The People In My Neighbourhood

The animation you are about to view is a graphical representation of my relationships with all the people in my life. The number at the top of the screen shows the passing of time. Each time a new person enters my life, their name appears on the screen, crowded in amongst all my other friends. Every time i see them, or talk to them on the phone, or send them an email, they move out from the crowd, and their colour becomes more individual - red if i see them face-to-face, green for the telephone, blue for email. So my dad, Leo, is yellow because he doesn't have email, and spike is purple because i hardly ever talk to him on the phone (actually Leo is getting a bit bluey now that he's got a computer, and spike has started getting greener). In the snippet on the left, mike and rose are pure red because i had just spent a week at their house, seeing them every day. As the years (or the weeks) cycle past, you can watch people come closer and slip away, illustrating the cloud of people that i meet when i'm walking down the street.

Who Did I See Today

This is the name i give my list of friends. I have been compiling it since September 2004, and it was seven months before i started work on this animation. I decided to settle on a granularity of one day - you could map minutes or weeks, but days seemed right to me. I add someone's name to the list whenever i have actively communicated with them. so you can send me all the spam you want, talk to my answering machine all day long, but you only appear on the list when i reply. i can see you at a party but we have to talk for the interaction to count. The idea of quantising your relationships like this presents many problems. If i spend the whole day with you, your rating on the animation will grow exactly the same as if i see you in the street for five minutes (so leo should rate a lot higher than he does). It's difficult to know which new people are significant enough to include (i saw ninon every day for a week, but i only met ben once, and i knew he was going back to berlin), and when to include people's kids and partners (sorry dylan, you only rate when i see you without your parents).
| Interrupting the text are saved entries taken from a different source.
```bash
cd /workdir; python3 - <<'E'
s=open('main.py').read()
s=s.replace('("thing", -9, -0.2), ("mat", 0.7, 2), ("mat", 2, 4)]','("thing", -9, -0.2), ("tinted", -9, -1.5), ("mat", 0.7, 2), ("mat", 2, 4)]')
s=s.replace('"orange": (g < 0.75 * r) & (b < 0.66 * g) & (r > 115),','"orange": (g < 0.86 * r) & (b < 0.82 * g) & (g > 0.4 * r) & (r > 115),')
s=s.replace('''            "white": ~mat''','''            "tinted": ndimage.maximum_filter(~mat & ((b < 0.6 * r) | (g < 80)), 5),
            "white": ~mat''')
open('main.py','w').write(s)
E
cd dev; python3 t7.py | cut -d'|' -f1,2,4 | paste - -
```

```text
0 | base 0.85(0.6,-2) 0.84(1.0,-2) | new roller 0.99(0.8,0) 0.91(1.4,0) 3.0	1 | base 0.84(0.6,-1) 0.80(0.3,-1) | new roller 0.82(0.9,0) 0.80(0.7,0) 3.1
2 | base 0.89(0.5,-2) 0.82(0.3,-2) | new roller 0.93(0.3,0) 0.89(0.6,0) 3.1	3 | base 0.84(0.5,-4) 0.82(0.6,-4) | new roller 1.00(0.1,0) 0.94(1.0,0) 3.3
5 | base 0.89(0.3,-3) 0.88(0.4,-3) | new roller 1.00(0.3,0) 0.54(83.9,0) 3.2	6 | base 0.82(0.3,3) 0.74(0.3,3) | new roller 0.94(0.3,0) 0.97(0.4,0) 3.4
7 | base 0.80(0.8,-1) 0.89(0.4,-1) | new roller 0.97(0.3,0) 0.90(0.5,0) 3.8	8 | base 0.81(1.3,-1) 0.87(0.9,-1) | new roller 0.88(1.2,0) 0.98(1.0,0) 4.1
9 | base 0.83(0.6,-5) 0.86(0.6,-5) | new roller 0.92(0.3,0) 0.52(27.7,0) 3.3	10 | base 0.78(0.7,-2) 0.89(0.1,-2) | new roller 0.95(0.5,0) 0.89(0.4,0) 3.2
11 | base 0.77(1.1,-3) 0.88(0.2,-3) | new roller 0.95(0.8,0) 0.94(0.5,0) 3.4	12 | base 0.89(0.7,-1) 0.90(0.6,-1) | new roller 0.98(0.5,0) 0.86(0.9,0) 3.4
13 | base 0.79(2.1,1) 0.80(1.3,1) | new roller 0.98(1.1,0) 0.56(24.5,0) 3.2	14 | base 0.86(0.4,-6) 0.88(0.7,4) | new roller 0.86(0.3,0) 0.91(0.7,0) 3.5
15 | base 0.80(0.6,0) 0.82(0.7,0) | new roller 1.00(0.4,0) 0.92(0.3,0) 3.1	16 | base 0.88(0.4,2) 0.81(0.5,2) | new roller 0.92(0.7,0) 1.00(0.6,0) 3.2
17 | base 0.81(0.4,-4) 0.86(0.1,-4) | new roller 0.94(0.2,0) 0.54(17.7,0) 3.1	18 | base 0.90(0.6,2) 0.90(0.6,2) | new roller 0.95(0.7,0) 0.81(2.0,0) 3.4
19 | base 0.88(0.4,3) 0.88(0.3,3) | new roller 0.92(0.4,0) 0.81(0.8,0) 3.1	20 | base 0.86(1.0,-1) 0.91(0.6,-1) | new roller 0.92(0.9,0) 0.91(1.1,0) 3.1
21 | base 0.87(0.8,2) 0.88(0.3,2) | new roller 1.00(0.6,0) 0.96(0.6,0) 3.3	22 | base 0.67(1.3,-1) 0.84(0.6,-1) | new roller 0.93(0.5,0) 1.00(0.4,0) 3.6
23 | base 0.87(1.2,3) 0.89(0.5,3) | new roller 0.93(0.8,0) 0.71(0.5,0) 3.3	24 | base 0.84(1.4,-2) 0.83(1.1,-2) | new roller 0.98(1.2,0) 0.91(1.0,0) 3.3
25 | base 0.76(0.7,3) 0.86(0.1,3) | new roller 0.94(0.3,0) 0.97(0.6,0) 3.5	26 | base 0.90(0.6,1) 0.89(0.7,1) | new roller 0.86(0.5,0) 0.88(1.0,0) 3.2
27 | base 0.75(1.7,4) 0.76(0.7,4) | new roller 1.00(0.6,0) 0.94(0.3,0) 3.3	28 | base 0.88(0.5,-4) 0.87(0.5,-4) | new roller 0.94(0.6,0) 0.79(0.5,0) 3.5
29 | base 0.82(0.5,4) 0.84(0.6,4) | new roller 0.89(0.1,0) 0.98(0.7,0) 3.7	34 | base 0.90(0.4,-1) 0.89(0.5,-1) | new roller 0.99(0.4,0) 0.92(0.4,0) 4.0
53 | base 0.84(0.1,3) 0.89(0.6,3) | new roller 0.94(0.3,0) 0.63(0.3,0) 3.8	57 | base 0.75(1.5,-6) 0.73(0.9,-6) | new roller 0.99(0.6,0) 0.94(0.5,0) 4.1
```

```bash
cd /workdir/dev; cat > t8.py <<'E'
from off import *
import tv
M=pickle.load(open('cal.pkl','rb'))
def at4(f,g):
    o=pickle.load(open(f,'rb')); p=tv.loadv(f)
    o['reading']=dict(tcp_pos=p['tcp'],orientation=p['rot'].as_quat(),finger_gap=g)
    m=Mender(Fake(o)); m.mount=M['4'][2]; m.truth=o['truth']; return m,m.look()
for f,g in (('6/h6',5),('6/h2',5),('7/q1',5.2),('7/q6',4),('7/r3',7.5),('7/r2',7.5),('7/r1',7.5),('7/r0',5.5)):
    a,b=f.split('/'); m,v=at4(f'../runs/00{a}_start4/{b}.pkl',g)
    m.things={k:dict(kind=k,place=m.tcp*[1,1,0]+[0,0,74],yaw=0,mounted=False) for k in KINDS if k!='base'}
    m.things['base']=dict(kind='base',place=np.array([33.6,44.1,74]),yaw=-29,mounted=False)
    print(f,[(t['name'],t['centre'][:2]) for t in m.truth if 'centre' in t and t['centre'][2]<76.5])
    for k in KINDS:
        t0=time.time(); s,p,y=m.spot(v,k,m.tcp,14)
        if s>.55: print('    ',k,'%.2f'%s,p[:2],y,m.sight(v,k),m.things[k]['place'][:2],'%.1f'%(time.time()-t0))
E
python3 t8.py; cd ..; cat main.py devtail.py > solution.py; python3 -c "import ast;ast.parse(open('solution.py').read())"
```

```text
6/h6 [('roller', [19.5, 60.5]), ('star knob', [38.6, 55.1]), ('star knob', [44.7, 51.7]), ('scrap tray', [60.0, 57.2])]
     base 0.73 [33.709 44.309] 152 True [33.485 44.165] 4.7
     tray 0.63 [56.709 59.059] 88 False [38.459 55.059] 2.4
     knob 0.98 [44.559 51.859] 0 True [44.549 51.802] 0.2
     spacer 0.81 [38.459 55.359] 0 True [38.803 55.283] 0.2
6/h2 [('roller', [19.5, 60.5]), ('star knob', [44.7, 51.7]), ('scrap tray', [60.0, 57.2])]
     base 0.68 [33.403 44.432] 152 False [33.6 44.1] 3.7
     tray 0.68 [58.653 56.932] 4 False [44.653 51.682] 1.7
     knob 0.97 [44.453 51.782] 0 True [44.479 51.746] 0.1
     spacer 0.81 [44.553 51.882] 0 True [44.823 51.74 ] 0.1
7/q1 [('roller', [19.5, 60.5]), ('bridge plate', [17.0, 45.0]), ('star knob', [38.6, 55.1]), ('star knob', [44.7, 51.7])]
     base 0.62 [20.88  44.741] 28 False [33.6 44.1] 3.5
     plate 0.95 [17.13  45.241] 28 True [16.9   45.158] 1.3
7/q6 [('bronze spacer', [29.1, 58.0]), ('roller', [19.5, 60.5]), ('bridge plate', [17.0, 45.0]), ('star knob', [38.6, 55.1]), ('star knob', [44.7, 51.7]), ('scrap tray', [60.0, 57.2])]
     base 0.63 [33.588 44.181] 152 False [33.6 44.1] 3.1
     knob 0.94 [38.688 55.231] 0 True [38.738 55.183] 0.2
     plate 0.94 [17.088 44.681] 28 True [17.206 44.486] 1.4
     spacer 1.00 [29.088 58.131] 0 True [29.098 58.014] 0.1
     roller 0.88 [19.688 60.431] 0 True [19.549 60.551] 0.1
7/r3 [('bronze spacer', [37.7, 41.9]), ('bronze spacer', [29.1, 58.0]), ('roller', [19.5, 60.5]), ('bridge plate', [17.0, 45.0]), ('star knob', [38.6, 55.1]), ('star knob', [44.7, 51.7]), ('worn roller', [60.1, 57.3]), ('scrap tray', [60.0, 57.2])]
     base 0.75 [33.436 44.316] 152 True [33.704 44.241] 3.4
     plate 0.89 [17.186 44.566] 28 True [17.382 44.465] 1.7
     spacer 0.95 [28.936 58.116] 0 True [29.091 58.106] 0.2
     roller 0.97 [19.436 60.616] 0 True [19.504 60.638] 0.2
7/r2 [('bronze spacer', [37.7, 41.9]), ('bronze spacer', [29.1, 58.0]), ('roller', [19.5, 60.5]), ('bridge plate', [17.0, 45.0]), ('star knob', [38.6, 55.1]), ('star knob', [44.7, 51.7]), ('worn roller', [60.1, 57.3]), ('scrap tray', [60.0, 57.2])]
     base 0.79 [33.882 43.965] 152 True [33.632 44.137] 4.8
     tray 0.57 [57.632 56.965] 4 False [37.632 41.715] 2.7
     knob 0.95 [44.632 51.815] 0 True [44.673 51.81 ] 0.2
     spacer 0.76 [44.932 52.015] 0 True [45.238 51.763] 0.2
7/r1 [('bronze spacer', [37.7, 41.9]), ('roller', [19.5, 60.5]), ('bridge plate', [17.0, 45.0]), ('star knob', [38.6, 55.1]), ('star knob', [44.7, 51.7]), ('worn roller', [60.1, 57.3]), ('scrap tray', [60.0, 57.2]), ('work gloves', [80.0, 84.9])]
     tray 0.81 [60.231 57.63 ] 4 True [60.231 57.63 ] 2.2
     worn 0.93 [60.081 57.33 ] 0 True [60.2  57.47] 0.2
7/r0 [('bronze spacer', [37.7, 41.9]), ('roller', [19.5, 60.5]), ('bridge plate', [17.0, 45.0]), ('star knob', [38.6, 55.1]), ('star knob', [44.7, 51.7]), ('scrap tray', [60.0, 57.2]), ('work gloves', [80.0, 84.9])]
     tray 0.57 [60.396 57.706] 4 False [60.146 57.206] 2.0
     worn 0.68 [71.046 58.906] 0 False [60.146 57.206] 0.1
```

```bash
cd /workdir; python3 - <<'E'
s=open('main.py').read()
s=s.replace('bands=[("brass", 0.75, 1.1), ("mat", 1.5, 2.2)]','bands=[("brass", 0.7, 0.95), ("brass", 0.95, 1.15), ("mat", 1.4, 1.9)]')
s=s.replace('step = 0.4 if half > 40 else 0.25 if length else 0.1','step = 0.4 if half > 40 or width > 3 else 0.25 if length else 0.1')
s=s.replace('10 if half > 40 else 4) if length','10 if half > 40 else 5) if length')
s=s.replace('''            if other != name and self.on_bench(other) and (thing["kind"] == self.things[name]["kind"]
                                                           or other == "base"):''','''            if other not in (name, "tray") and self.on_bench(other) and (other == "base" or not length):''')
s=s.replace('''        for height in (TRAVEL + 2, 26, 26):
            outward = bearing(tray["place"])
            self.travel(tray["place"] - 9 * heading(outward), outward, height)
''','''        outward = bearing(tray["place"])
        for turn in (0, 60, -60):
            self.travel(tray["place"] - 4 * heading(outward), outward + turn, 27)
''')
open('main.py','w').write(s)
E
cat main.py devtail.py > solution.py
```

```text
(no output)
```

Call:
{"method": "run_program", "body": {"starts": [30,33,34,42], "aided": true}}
I haven't included anyone i work with, because i see them all the same amount, and only because i have to - unless i see them outside of work time (sorry gianna and john, you deserve a better rating).

I haven't included cathy at all. she makes the rest of you seem like total strangers. but i also haven't included the many people whose relationships are mediated through her (i think of tim often, i am included in his phone calls and his emails, but the actual contact is usually made by cathy).